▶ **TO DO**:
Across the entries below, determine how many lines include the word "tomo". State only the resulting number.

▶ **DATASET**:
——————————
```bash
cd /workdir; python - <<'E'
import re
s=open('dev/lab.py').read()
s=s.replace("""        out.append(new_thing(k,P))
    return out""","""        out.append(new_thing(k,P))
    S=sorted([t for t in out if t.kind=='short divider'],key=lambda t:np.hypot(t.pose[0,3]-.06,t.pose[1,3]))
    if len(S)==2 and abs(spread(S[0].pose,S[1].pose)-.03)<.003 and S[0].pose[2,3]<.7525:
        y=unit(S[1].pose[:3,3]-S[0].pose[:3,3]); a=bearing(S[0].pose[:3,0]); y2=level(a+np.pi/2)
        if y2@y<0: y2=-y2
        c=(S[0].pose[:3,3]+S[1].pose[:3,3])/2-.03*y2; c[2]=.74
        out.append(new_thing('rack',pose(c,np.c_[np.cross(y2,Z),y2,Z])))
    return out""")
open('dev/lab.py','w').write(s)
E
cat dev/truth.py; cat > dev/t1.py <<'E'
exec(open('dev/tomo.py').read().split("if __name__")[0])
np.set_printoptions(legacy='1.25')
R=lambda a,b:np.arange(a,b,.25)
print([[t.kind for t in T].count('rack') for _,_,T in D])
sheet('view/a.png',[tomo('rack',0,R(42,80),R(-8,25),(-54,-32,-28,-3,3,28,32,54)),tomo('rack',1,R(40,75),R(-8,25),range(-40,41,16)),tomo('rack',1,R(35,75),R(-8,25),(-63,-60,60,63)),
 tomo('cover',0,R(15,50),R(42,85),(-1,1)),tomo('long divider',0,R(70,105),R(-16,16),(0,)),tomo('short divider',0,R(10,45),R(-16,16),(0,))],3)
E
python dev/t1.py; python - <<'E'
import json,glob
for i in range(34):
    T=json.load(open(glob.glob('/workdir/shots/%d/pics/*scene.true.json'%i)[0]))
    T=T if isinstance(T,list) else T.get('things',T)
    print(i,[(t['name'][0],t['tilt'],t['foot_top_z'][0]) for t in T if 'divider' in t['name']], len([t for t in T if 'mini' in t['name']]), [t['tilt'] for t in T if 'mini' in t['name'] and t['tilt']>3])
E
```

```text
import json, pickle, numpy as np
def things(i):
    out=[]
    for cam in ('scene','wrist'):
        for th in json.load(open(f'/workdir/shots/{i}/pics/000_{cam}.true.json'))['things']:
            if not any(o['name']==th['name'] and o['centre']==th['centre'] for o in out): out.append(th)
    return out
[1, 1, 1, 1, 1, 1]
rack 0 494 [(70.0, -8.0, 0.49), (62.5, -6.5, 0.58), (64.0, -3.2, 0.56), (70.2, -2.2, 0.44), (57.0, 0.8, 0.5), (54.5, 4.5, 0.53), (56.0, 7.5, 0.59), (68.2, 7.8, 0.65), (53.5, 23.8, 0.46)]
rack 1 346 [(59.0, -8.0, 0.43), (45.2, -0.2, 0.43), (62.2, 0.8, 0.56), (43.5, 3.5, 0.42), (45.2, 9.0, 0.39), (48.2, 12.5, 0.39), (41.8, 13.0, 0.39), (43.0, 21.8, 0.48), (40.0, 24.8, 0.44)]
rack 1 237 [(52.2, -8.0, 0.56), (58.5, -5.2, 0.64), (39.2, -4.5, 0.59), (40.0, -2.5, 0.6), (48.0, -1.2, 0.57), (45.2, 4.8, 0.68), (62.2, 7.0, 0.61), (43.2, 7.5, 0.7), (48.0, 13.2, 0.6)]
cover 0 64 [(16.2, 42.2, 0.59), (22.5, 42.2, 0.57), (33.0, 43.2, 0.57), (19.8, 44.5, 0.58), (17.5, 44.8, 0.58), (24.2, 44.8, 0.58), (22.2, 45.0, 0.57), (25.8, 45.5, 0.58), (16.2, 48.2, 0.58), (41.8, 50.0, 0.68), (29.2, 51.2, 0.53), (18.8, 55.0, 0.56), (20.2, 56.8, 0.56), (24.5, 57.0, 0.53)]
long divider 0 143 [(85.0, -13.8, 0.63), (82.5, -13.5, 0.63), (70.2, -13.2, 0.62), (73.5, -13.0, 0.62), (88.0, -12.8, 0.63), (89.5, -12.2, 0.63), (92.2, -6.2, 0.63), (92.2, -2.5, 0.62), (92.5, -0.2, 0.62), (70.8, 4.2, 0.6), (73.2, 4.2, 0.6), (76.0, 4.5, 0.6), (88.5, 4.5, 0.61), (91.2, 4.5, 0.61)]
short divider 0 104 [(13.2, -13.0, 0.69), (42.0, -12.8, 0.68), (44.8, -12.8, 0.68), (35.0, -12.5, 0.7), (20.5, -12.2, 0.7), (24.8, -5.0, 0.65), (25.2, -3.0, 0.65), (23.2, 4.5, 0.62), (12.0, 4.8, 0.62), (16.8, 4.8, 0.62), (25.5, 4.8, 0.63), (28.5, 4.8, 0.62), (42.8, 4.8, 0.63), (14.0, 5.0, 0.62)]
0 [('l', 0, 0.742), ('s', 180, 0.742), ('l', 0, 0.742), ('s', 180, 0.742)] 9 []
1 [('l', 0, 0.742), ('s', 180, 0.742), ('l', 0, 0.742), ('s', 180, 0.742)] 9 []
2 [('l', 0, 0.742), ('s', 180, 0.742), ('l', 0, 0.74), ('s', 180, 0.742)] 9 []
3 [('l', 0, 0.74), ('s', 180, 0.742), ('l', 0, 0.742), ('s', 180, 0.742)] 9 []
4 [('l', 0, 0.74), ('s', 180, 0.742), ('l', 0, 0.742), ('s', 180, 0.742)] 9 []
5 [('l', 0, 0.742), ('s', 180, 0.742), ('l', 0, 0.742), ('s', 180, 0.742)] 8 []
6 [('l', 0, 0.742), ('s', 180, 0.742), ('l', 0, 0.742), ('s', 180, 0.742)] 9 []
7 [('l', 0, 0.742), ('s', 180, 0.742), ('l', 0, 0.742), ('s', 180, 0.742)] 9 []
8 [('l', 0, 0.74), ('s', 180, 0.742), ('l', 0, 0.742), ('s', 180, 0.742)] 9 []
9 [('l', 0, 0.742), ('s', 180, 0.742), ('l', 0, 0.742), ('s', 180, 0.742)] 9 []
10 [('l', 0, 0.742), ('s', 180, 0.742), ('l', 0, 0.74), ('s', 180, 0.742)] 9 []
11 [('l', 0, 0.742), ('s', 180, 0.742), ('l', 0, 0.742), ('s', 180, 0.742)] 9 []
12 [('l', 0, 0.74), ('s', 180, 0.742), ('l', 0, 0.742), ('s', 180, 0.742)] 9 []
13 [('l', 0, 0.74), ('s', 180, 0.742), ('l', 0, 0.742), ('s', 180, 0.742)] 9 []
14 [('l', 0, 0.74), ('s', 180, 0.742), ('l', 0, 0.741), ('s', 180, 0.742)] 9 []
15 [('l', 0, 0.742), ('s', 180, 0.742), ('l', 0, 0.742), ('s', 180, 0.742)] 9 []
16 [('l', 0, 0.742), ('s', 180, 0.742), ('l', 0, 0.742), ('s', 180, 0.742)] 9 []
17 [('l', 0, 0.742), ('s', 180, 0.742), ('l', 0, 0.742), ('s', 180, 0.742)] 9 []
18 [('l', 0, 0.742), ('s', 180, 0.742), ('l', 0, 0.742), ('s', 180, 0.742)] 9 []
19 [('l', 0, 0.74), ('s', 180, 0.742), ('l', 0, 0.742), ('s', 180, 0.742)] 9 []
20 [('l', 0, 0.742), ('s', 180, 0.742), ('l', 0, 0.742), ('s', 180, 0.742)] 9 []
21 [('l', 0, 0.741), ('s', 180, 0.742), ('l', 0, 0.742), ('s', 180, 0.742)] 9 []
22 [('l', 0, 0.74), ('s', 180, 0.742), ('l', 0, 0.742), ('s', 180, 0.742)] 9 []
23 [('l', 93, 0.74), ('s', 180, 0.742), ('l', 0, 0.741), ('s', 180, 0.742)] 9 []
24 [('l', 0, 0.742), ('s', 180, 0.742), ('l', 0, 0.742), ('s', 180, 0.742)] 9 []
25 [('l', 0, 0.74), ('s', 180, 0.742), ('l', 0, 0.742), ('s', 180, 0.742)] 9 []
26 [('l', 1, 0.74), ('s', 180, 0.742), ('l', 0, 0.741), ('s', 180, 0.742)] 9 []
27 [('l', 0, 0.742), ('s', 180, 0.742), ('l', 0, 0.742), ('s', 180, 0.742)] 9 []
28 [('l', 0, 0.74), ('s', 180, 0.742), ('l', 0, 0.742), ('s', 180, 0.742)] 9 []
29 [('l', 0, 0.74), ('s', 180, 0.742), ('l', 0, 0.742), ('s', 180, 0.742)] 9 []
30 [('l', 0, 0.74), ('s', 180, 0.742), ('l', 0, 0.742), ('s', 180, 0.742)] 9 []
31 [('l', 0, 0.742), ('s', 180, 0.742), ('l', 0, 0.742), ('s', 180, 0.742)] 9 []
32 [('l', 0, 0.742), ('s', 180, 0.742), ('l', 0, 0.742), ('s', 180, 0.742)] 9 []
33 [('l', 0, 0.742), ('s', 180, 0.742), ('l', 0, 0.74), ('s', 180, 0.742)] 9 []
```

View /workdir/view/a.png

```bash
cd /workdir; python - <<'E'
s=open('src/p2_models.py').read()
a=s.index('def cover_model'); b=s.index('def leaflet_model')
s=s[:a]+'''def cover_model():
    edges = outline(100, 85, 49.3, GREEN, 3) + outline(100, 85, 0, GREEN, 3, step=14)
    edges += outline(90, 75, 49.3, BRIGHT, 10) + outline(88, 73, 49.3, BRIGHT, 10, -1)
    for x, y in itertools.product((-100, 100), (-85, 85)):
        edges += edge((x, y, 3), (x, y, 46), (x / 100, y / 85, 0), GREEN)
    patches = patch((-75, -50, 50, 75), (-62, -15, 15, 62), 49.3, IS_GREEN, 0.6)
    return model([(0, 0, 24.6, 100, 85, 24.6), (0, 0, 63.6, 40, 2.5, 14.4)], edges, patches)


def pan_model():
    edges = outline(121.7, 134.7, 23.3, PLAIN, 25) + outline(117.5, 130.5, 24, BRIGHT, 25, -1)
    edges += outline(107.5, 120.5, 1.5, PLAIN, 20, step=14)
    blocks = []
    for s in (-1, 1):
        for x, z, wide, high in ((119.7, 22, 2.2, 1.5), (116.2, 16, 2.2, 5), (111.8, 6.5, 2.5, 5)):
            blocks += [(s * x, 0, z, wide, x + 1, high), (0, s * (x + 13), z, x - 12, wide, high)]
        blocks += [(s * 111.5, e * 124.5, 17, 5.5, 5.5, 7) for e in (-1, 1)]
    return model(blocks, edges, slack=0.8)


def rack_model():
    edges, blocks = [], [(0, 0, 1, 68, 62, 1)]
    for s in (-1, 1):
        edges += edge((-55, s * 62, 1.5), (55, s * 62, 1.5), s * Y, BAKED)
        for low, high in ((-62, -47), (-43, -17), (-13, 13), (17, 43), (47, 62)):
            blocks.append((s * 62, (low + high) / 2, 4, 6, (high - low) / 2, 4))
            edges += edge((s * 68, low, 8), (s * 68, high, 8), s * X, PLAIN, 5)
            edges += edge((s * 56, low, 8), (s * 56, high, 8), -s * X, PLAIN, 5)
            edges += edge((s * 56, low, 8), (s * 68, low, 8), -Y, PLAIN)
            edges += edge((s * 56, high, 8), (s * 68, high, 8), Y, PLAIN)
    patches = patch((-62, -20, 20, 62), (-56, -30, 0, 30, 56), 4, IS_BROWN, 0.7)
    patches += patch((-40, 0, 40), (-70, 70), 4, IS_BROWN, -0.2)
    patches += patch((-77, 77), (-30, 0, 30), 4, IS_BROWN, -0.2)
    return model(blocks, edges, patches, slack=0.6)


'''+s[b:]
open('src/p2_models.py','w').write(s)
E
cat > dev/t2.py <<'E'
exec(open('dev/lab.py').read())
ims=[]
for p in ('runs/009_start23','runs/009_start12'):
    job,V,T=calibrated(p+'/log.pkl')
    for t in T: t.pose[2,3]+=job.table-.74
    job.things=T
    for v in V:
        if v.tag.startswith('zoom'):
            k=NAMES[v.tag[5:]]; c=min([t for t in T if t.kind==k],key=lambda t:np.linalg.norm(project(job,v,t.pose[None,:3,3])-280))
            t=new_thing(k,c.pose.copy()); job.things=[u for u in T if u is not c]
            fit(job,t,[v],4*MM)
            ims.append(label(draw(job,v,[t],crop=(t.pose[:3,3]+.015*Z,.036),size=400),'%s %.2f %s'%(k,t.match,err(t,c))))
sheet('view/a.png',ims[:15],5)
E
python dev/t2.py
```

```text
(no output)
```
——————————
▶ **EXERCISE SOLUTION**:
3